Les algériens sont, à présents, connus à travers le monde pour agiter leur drapeau à chaque manifestation, quelle soit nationale ou non. Il n’est plus rare de voir l’étendard national sur un écran TV, parfois au bout du monde. Encore plus quand c’est la fête nationale.
Et c’est ce que nous avons pu voir dans la soirée de mardi lors des cortèges improvisés, drapeaux hissés. Seulement beaucoup se trompent et le porte à l’envers, le roule, le triture, en font des capes, des pagnes et ce n’est pas rendre justice aux couleurs nationales ni les respecter. Par respect pour ce qu’il représente, le drapeau ne doit jamais toucher le sol. Respecter le drapeau, c’est respecter les valeurs de la Nation et ses symboles, qui font notre cohésion nationale et sont les piliers de la Nation.
C’est aussi le respect dû aux familles de tous ceux qui sont morts pour la patrie et aux anciens Moudjahidines. Le hisser n’est jamais un acte anodin. Il existe des protocoles universels et des règles morales qui entourent le drapeau d’un pays.
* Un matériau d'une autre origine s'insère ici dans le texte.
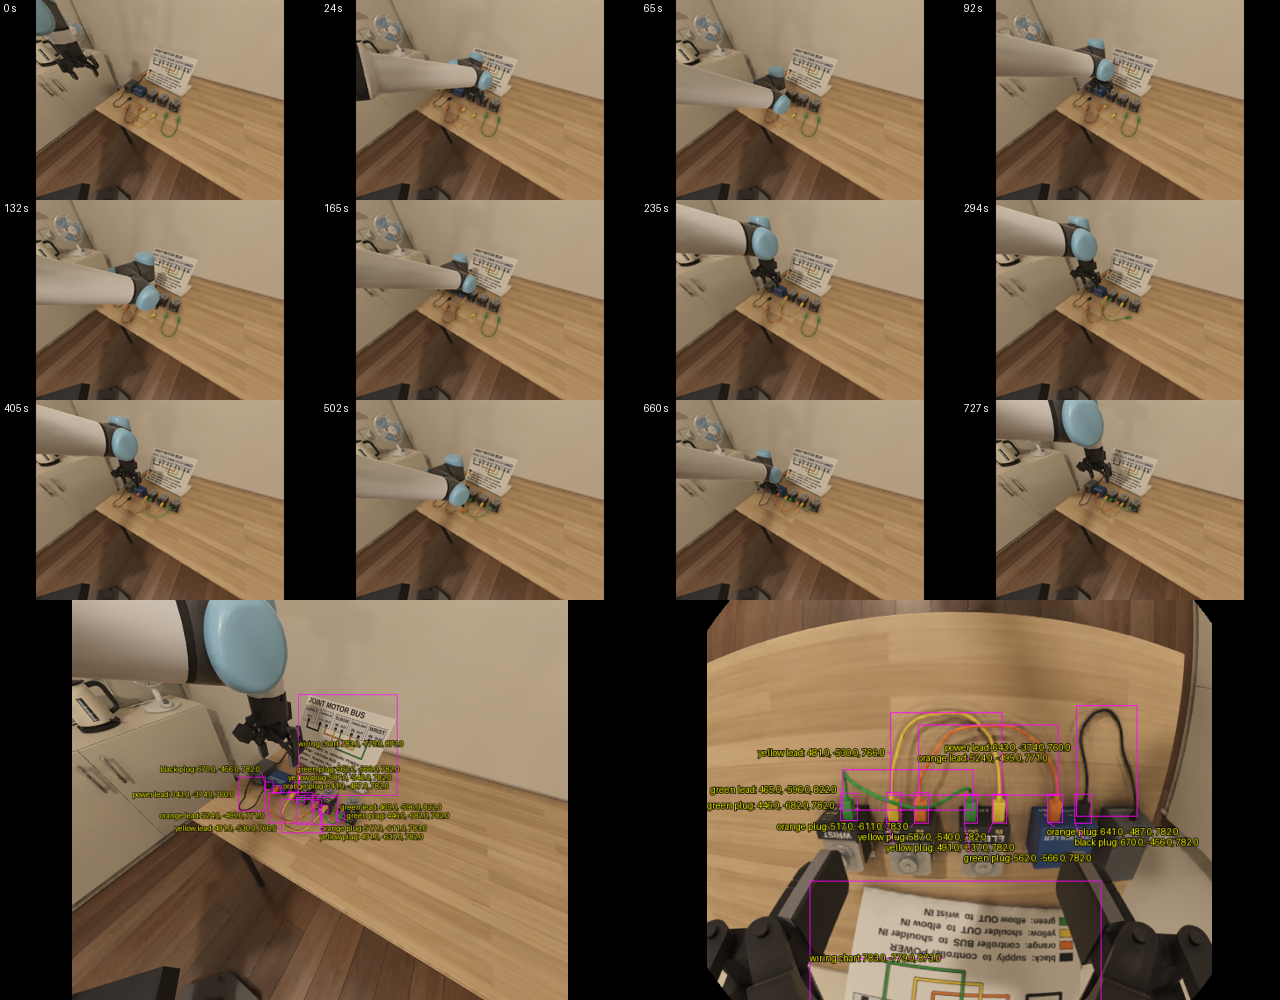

Par exemple, il est universellement condamné, par la morale et la fierté d’appartenance ou de représentation à une nation ou une organisation, de laisser flotter un pavillon dégradé, décoloré, sale ou qui s’est enroulé autour de son mât. Le drapeau ne doit pas être utilisé pour draper, envelopper ou couvrir des objets, des cadeaux, des véhicules, des bateaux. Seuls les cercueils peuvent être drapés de la bannière.
Beaucoup de jeunes ne prêtent pas attention à ce sens. Par méconnaissance sans doute, surtout par la banalisation de cet acte sacré que ce soit en Algérie ou à l’étranger. Quels que soient le mode d’utilisation du drapeau et les manifestations auxquelles on l’associe, que ce soit des manifestations de joies ou de douleur, il faut le déployer de manière à faire honneur à son statut de symbole du pays, de la nation ou de la communauté.
Pour ce faire, il faut observer certaines règles de base. Il serait grandement temps qu’on leur apprenne le sens du drapeau, son respect de même que celui de l’hymne national qui lui réclame que l’on ne fasse rien d’autres sinon l’écouter ou le reprendre en cœur mais respectueusement. Du ministère chargé de l’éducation à celui de La Défense en passant par la société civile et les parents, les principaux responsables sont invités à éduquer notre jeunesse sur l’obligation des marques de respect envers notre emblème national.